6. What This Result Tells Us
The takeaway is not that ABMIL is ineffective, but that the problem itself is not strongly instance-driven. Telomerase-associated morphology appears to be a global tissue phenotype, and global aggregation provides a better inductive bias.
ABMIL remains valuable for:
- interpretability,
- exploratory analysis,
- tasks driven by localized signals,
- and potentially as a second-stage refinement model.
But for the core prediction task, mean pooling captures the dominant signal more efficiently.
Lessons Learned
-
Not every WSI problem is a multiple-instance problem. Although WSIs are composed of many patches, the predictive signal may still be global rather than localized.
-
Biology determines the right inductive bias. Telomerase activity reflects widespread tumor properties (proliferation, cellularity, nuclear atypia), making global aggregation more effective than patch selection.
-
Weak supervision favors simpler aggregation. When labels come from slide-level RNA measurements, enforcing instance-level explanations can amplify noise instead of reducing it.
-
Attention is a tool, not a guarantee. Attention-based MIL provides interpretability and is powerful for focal phenomena, but it is not universally superior to simpler pooling strategies.
-
Strong baselines are essential. Comparing against a simple mean-pooling model was crucial to correctly interpret ABMIL’s behavior and avoid overfitting the modeling approach to the data.
Conclusion
Across these three posts, we set out to explore whether telomerase activity—a fundamentally molecular property—leaves a detectable imprint in tumor histology.
We began by grounding the problem in cancer biology, then built a multimodal dataset linking RNA-seq–derived telomerase labels to whole-slide images. Finally, we explored increasingly structured models, from global pooling to attention-based multiple-instance learning.

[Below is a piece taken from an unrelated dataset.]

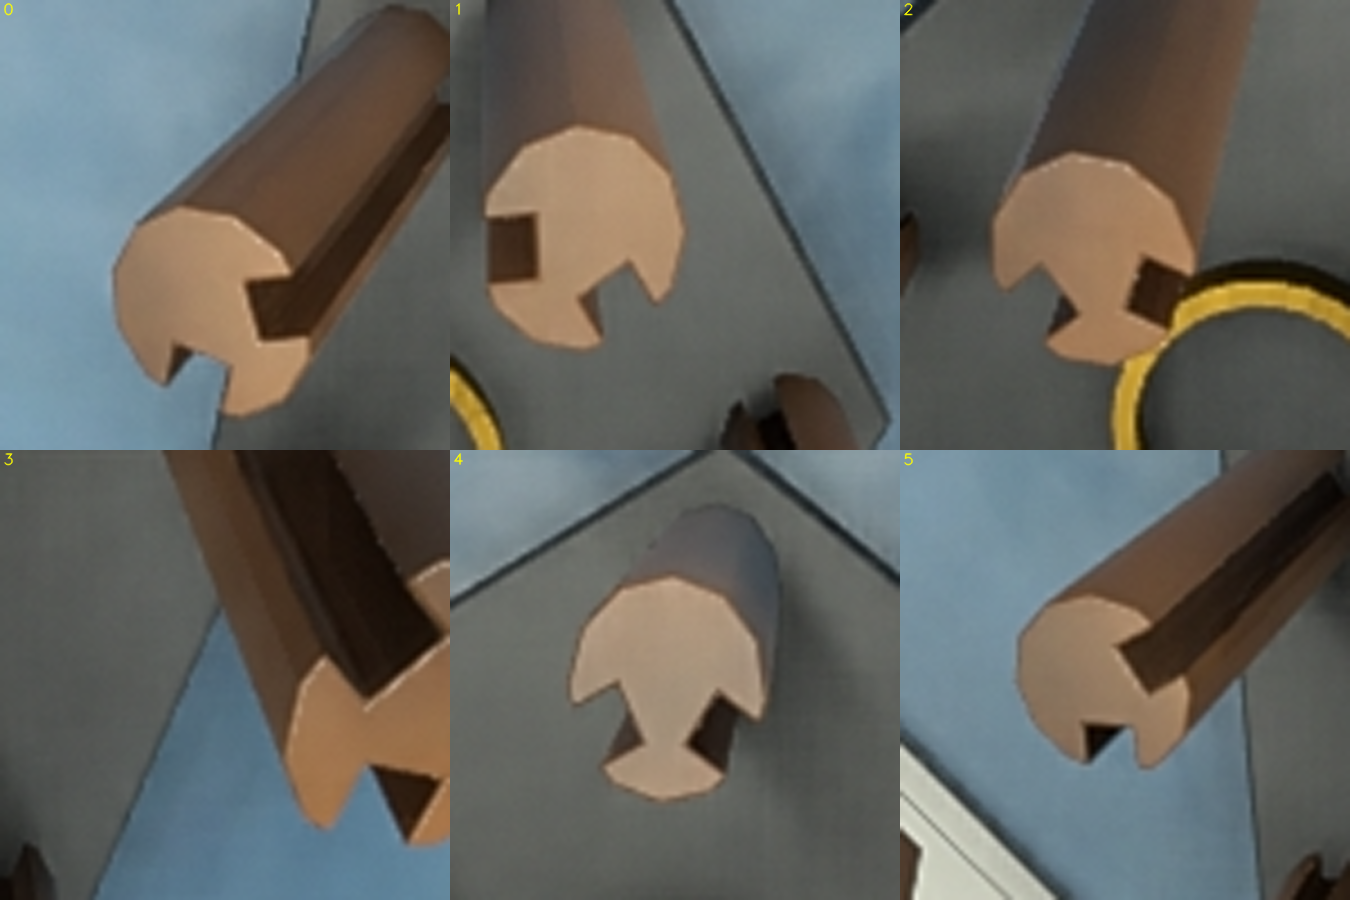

The most important result is not a particular metric, but a conceptual one: telomerase-associated morphology appears to be predominantly global rather than focal. In this regime, simple aggregation strategies outperform more complex instance-selection mechanisms, especially under weak supervision.
This outcome reinforces a broader lesson in applied machine learning for biology: architectural sophistication must follow biological structure, not precede it. Attention-based models remain invaluable tools—but only when the underlying signal truly demands them.
With this, we close the series having not only improved performance, but also gained a clearer understanding of how telomerase activity manifests in histological space.